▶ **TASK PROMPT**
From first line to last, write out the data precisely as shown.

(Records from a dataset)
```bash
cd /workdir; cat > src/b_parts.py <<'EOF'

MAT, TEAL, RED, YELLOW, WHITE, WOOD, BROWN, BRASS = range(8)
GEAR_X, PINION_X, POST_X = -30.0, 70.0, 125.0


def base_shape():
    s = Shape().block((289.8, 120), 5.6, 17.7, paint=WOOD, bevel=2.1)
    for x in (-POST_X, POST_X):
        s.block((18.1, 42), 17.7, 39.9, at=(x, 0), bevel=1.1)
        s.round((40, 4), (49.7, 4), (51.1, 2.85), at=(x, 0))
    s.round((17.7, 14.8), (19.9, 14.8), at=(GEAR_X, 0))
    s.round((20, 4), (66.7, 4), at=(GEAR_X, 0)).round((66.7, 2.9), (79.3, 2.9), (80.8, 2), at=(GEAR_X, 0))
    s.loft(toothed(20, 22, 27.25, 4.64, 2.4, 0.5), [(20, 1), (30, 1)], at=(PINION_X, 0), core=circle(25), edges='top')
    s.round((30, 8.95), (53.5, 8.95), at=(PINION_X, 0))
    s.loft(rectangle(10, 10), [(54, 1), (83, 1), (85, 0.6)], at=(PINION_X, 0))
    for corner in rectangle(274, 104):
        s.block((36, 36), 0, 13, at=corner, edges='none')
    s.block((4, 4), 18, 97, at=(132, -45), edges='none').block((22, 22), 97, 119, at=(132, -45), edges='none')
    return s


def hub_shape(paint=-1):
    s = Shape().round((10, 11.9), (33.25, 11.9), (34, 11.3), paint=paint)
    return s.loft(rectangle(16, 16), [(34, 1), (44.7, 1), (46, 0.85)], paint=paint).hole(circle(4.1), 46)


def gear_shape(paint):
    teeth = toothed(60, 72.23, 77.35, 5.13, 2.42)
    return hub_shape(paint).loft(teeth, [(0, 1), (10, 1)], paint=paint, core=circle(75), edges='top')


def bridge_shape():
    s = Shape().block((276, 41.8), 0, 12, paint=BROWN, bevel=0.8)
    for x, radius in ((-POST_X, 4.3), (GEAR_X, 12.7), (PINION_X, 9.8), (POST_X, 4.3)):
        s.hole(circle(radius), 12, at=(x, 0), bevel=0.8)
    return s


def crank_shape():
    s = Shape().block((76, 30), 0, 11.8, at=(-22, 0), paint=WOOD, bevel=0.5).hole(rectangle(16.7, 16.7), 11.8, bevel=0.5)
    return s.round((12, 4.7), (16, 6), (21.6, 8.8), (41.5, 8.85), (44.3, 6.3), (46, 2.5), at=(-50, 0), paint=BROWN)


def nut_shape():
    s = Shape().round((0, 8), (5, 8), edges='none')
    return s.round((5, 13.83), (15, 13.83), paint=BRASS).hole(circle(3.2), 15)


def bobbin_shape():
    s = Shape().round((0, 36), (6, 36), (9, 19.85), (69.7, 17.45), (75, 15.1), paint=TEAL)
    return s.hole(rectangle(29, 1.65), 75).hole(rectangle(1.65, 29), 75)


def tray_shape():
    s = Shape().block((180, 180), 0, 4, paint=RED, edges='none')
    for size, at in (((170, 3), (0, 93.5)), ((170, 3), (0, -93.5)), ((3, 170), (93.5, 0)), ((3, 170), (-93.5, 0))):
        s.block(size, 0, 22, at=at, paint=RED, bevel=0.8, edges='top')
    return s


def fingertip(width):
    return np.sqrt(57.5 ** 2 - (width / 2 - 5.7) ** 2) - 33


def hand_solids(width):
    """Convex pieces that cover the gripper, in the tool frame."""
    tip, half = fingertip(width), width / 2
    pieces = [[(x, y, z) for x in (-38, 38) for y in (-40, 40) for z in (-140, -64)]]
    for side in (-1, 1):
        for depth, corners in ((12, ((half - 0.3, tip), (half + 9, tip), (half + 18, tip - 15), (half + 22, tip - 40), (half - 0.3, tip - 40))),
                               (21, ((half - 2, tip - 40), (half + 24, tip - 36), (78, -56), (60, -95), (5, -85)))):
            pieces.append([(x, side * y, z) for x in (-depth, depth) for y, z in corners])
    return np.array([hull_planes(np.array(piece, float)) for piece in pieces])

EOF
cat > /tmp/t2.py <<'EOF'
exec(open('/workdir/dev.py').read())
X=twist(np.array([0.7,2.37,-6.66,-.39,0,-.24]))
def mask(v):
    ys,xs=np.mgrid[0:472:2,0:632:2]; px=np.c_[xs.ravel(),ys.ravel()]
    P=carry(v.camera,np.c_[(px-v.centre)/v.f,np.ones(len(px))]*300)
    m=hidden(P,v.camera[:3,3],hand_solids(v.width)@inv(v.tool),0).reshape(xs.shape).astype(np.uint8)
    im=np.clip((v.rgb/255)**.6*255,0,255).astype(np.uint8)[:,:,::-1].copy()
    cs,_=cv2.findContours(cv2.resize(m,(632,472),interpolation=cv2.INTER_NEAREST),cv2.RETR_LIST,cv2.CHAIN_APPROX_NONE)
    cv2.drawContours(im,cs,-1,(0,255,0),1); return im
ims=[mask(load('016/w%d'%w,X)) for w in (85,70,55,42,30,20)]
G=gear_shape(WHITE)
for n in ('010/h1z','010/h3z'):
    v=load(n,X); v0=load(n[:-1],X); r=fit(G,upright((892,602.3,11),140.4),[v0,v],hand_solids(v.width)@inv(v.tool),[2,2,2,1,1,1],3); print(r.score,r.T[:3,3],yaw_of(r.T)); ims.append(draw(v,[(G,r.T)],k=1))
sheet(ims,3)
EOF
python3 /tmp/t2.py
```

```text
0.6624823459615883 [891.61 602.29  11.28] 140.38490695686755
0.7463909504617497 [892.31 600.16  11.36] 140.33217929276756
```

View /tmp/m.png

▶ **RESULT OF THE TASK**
```bash
cd /workdir; cat > src/b_parts.py <<'EOF'

MAT, TEAL, RED, YELLOW, WHITE, WOOD, BROWN, BRASS = range(8)
GEAR_X, PINION_X, POST_X = -30.0, 70.0, 125.0


def base_shape():
    s = Shape().block((289.8, 120), 5.6, 17.7, paint=WOOD, bevel=2.1)
    for x in (-POST_X, POST_X):
        s.block((18.1, 42), 17.7, 39.9, at=(x, 0), bevel=1.1)
        s.round((40, 4), (49.7, 4), (51.1, 2.85), at=(x, 0))
    s.round((17.7, 14.8), (19.9, 14.8), at=(GEAR_X, 0))
    s.round((20, 4), (66.7, 4), at=(GEAR_X, 0)).round((66.7, 2.9), (79.3, 2.9), (80.8, 2), at=(GEAR_X, 0))
    s.loft(toothed(20, 22, 27.25, 4.64, 2.4, 0.5), [(20, 1), (30, 1)], at=(PINION_X, 0), core=circle(25), edges='top')
    s.round((30, 8.95), (53.5, 8.95), at=(PINION_X, 0))
    s.loft(rectangle(10, 10), [(54, 1), (83, 1), (85, 0.6)], at=(PINION_X, 0))
    for corner in rectangle(274, 104):
        s.block((36, 36), 0, 13, at=corner, edges='none')
    s.block((4, 4), 18, 97, at=(132, -45), edges='none').block((22, 22), 97, 119, at=(132, -45), edges='none')
    return s


def hub_shape(paint=-1):
    s = Shape().round((10, 11.9), (33.25, 11.9), (34, 11.3), paint=paint)
    return s.loft(rectangle(16, 16), [(34, 1), (44.7, 1), (46, 0.85)], paint=paint).hole(circle(4.1), 46)


def gear_shape(paint):
    teeth = toothed(60, 72.23, 77.35, 5.13, 2.42)
    return hub_shape(paint).loft(teeth, [(0, 1), (10, 1)], paint=paint, core=circle(75), edges='top')


def bridge_shape():
    s = Shape().block((276, 41.8), 0, 12, paint=BROWN, bevel=0.8)
    for x, radius in ((-POST_X, 4.3), (GEAR_X, 12.7), (PINION_X, 9.8), (POST_X, 4.3)):
        s.hole(circle(radius), 12, at=(x, 0), bevel=0.8)
    return s


def crank_shape():
    s = Shape().block((76, 30), 0, 11.8, at=(-22, 0), paint=WOOD, bevel=0.5).hole(rectangle(16.7, 16.7), 11.8, bevel=0.5)
    return s.round((12, 4.7), (16, 6), (21.6, 8.8), (41.5, 8.85), (44.3, 6.3), (46, 2.5), at=(-50, 0), paint=BROWN)


def nut_shape():
    s = Shape().round((0, 8), (5, 8), edges='none')
    return s.round((5, 13.83), (15, 13.83), paint=BRASS).hole(circle(3.2), 15)


def bobbin_shape():
    s = Shape().round((0, 36), (6, 36), (9, 19.85), (69.7, 17.45), (75, 15.1), paint=TEAL)
    return s.hole(rectangle(29, 1.65), 75).hole(rectangle(1.65, 29), 75)


def tray_shape():
    s = Shape().block((180, 180), 0, 4, paint=RED, edges='none')
    for size, at in (((170, 3), (0, 93.5)), ((170, 3), (0, -93.5)), ((3, 170), (93.5, 0)), ((3, 170), (-93.5, 0))):
        s.block(size, 0, 22, at=at, paint=RED, bevel=0.8, edges='top')
    return s


def fingertip(width):
    return np.sqrt(57.5 ** 2 - (width / 2 - 5.7) ** 2) - 33


def hand_solids(width):
    """Convex pieces that cover the gripper, in the tool frame."""
    tip, half = fingertip(width), width / 2
    pieces = [[(x, y, z) for x in (-38, 38) for y in (-40, 40) for z in (-140, -64)]]
    for side in (-1, 1):
        for depth, corners in ((12, ((half - 0.3, tip), (half + 9, tip), (half + 18, tip - 15), (half + 22, tip - 40), (half - 0.3, tip - 40))),
                               (21, ((half - 2, tip - 40), (half + 24, tip - 36), (78, -56), (60, -95), (5, -85)))):
            pieces.append([(x, side * y, z) for x in (-depth, depth) for y, z in corners])
    return np.array([hull_planes(np.array(piece, float)) for piece in pieces])

EOF
cat > /tmp/t2.py <<'EOF'
exec(open('/workdir/dev.py').read())
X=twist(np.array([0.7,2.37,-6.66,-.39,0,-.24]))
def mask(v):
    ys,xs=np.mgrid[0:472:2,0:632:2]; px=np.c_[xs.ravel(),ys.ravel()]
    P=carry(v.camera,np.c_[(px-v.centre)/v.f,np.ones(len(px))]*300)
    m=hidden(P,v.camera[:3,3],hand_solids(v.width)@inv(v.tool),0).reshape(xs.shape).astype(np.uint8)
    im=np.clip((v.rgb/255)**.6*255,0,255).astype(np.uint8)[:,:,::-1].copy()
    cs,_=cv2.findContours(cv2.resize(m,(632,472),interpolation=cv2.INTER_NEAREST),cv2.RETR_LIST,cv2.CHAIN_APPROX_NONE)
    cv2.drawContours(im,cs,-1,(0,255,0),1); return im
ims=[mask(load('016/w%d'%w,X)) for w in (85,70,55,42,30,20)]
G=gear_shape(WHITE)
for n in ('010/h1z','010/h3z'):
    v=load(n,X); v0=load(n[:-1],X); r=fit(G,upright((892,602.3,11),140.4),[v0,v],hand_solids(v.width)@inv(v.tool),[2,2,2,1,1,1],3); print(r.score,r.T[:3,3],yaw_of(r.T)); ims.append(draw(v,[(G,r.T)],k=1))
sheet(ims,3)
EOF
python3 /tmp/t2.py
```

```text
0.6624823459615883 [891.61 602.29  11.28] 140.38490695686755
0.7463909504617497 [892.31 600.16  11.36] 140.33217929276756
```

View /tmp/m.png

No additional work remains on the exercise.